If you move fast, you can just catch the fabulous exhibition Entangled Pasts 1768-Now, Art, Colonialism and Change at the Royal Academy in London which ends on 28 April.

Yinka Shonibare CBE RA used the banisters of Chatsworth House in Derbyshire for his magnificent piece, 'Woman Moving Up'.  Slowly, but steadily, her head a globe of the world, she heaves herself and a suitcase full of heavy baggage, up a splendid marbled staircase. Photo Stephanie Williams



Moving round this exceptional exhibition, I was struck by how much more powerfully a single work of art – rather than any number of words -- can express the pain and contradictions of history.

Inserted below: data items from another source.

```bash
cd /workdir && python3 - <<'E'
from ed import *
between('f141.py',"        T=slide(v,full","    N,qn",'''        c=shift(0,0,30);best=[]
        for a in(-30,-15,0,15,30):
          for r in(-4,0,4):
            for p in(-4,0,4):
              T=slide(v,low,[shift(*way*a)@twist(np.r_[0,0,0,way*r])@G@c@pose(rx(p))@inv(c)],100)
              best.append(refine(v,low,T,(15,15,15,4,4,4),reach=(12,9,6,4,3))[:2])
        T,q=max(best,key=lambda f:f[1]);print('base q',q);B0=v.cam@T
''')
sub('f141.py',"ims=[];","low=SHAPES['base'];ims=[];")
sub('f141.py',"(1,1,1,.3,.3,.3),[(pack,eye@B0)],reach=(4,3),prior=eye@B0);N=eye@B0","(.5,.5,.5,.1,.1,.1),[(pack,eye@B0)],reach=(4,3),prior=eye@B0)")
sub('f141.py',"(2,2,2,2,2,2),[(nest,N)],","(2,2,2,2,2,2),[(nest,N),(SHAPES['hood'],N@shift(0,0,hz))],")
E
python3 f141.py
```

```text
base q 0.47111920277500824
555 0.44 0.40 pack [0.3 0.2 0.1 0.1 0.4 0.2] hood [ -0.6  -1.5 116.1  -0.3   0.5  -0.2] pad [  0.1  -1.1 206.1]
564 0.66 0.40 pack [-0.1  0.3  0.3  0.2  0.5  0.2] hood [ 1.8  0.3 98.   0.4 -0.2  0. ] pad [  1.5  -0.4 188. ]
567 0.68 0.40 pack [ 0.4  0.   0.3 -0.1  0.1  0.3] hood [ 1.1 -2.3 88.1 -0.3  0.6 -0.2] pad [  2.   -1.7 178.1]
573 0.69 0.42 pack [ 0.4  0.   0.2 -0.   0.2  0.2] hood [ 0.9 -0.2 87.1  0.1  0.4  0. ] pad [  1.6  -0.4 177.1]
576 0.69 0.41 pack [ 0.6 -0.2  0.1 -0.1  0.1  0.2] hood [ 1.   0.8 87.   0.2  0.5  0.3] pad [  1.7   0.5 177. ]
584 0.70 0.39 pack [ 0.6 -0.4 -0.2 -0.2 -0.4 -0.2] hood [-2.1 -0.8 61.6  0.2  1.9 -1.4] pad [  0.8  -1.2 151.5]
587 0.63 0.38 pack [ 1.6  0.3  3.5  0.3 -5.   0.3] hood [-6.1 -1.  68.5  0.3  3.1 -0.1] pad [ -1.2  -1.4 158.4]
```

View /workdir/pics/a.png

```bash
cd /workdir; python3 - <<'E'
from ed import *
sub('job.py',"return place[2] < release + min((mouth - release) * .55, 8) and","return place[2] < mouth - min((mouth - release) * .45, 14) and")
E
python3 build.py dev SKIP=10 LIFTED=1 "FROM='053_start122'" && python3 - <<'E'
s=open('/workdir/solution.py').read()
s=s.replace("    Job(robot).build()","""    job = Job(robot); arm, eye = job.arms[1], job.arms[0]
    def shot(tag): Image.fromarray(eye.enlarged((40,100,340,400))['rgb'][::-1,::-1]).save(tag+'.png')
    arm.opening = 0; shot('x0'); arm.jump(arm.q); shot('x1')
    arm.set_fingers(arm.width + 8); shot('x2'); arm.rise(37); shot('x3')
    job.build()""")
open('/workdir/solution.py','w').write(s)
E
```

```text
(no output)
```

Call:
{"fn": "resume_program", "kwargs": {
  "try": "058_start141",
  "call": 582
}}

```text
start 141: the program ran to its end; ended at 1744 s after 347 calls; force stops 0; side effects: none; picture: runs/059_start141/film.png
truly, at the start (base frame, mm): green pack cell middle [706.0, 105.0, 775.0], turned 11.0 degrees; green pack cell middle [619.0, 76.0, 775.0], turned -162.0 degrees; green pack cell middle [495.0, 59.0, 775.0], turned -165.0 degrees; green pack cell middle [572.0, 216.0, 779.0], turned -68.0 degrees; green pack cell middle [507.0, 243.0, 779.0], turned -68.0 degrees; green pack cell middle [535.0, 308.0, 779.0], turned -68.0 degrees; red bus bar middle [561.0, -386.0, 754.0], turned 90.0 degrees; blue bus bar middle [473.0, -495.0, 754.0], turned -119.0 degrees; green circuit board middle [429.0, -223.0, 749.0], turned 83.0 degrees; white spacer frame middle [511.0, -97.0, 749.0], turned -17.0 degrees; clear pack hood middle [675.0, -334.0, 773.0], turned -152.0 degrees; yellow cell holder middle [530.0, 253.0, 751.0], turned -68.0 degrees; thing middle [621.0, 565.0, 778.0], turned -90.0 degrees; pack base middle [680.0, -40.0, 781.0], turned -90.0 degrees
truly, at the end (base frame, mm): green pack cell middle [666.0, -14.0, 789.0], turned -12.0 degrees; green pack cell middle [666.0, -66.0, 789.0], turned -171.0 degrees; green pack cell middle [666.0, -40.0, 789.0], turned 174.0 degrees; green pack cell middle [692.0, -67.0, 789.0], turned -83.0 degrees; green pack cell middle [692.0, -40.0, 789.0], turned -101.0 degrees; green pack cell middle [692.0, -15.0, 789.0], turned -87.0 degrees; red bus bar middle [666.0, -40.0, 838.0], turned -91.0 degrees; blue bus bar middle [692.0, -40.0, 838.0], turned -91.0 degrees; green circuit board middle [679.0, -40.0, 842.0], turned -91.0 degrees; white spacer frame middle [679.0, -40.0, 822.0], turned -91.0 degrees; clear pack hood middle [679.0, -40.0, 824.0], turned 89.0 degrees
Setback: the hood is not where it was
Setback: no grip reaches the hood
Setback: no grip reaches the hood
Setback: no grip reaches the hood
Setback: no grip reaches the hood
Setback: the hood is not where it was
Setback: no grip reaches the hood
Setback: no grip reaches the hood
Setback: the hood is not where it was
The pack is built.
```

Yet at the same time, offer a fresh perspective on the brutally contrasting and intimately entangled pasts of Africa, India, Britain and the Americas.

Of which we still know so little.

Bust of a Man by Francis Harwood, 1758,
John Paul Getty Museum, Los Angeles
 
You enter the RA’s central rotunda to be greeted by a handful of fine portraits of Black men. Strong, handsome, elegant – among them works by Gainsborough, Reynolds, and John Singleton Copley. Each is accorded all the care and dignity, of any of their white sitters of their time. In the centre stands a black stone bust of a man from 1758 by Francis Harwood. Wonderfully lit, it is reflected up on a series of mirrors to alternate with busts of famous white men beneath the dome. The normal order of the white world has been subverted.

This is a show that makes its points with a light touch. Huw Locke’s Armada imagines the flotillas of craft engaged in the servicing of the plantation economy. At first these look magical. Mesmerising, tiny craft: fishing boats and lighters, miniature Spanish galleons. Look closer. High-rigged slaving ships, their sails, blackened and tattered, like the death ships they were. All are realised from abandoned lengths of string and cloth, plastic, wood and rubber and are suspended like flotsam and jetsam on uneven waves from the ceiling.

Hew Locke RA, Armada, 2017–19, Tate.
Photo © Royal Academy of Arts, London / David Parry. 

Benjamin West’s The Death of General James Wolfe – celebrated in my Canadian past as one of the nation’s great heroes – was painted twenty years after his death after defeating the French on the Plains of Abraham in Quebec in 1759. At his feet sits an idealised First Nation man. In fact he is a Delaware, rather than any of the native tribes to be found in the locale.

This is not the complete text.